Either Kibbe goes or I go, Armey said. “And if I go, I’m going to have to sue. I can’t go away with empty pockets.”

As Armey left, he saw Kibbe on a couch in an adjacent room. Neither said a word.

The next afternoon, C. Boyden Gray summoned Armey to his Washington office: Stephenson was willing to pay Armey $8 million to retire. The deal would be arranged as a consulting contract between Armey and Stephenson, payable in annual installments of $400,000 over 20 years. In return, the trustees would reinstate Kibbe as FreedomWorks president and Armey would leave the organization after the election. Armey accepted.

Kibbe and Brandon were back in the office by the end of the day and spent the next few weeks settling scores, former staffers say. They labeled employees who had been helpful to Armey as “collaborators” and stripped them of authority.
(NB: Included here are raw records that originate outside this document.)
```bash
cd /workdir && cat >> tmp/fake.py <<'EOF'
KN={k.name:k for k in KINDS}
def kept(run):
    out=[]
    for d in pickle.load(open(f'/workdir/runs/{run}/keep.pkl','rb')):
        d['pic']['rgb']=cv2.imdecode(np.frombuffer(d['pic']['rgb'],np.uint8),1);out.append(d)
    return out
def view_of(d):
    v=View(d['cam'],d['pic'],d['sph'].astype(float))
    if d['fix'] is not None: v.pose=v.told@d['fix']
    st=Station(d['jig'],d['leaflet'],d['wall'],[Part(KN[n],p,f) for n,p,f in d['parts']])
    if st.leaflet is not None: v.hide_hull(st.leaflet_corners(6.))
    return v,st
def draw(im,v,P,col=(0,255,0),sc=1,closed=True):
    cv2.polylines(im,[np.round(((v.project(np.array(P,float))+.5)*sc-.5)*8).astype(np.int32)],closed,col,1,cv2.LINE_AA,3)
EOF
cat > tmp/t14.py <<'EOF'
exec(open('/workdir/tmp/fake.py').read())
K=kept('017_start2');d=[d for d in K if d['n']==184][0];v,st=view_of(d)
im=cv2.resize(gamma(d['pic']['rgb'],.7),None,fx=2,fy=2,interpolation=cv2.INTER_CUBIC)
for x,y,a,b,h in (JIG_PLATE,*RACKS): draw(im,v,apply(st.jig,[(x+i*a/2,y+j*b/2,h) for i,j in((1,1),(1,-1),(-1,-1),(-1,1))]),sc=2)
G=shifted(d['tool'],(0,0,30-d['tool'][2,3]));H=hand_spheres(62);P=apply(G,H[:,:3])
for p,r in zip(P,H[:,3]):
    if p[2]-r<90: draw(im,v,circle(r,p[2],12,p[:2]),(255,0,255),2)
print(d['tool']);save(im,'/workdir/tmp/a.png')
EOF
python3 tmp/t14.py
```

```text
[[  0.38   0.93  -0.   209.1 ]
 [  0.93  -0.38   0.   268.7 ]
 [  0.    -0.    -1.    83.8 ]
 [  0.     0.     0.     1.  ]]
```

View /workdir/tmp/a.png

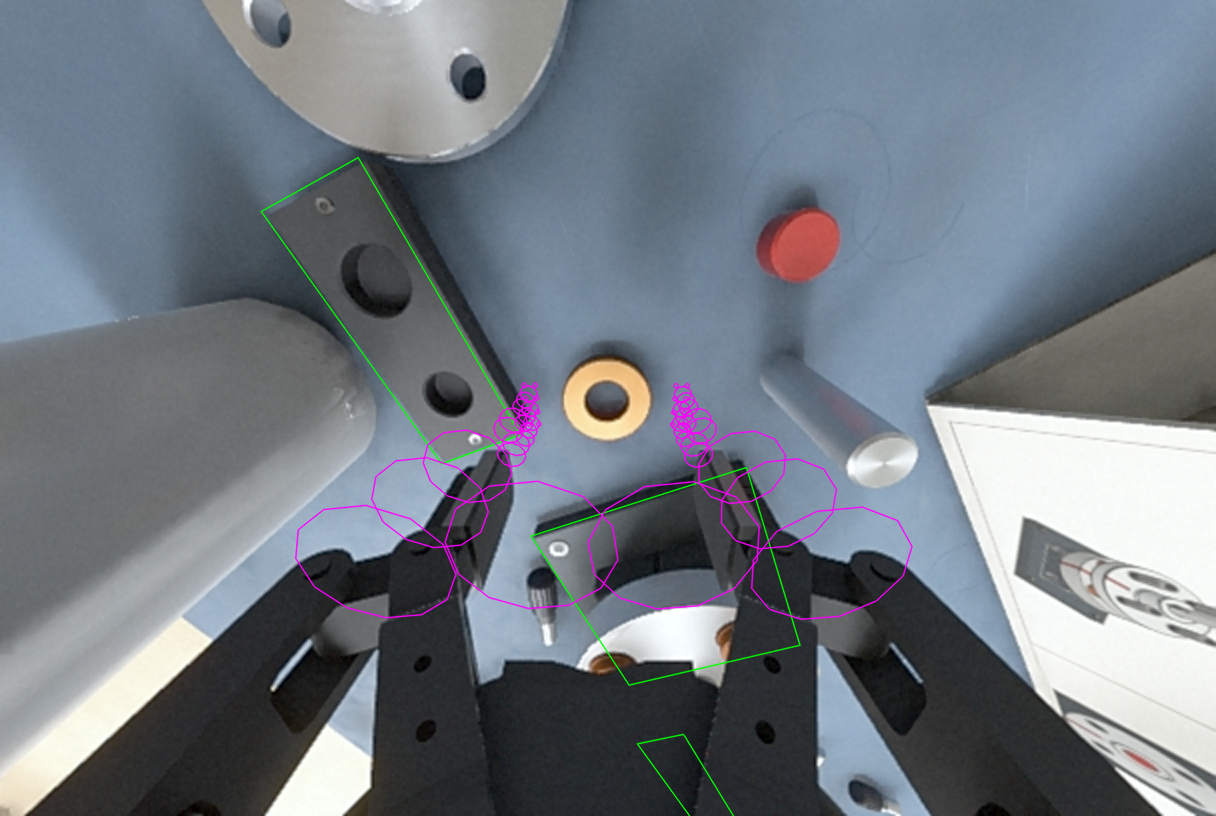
Kibbe promoted two young staffers who had remained loyal to him during the crisis, and he donated his $50,000 book advance to FreedomWorks. (Brandon denies punishing employees and says all promotions were merit-based.)

Armey returned to his Texas ranch not as the commanding general of the Tea Party but as a retired civilian. He says he spends a lot of time thinking about the book he plans to write. It’s part autobiography, part economic-policy treatise. He insists he doesn’t miss the action in Washington. “I’ve got so much going on right now over the book that I don’t sleep as well because I wake up with my head full of ideas.”

Meanwhile, FreedomWorks is struggling. Key staffers and board members have fled, and first-quarter fundraising has slipped. Things may get worse. Two watchdog groups have asked federal authorities to examine $12 million in suspicious donations that FreedomWorks received right before the election.

(Brandon says everything is just fine. “We haven’t had to lay anybody off,” he says, adding that FreedomWorks has sold 16,000 tickets to an upcoming event.)

Following the disastrous 2012 election, public support for the Tea Party has crumbled, and establishment GOP figures such as Karl Rove have launched initiatives to prevent less electable Tea Party candidates from winning primary campaigns. At its most recent tax-day rally at the Capitol, the crowd numbered in the dozens—a turnout that recalled FreedomWorks’ early days. Now, more than ever, the movement could use a pair of battle-hardened activists.

A version of this story first ran in the Washingtonian.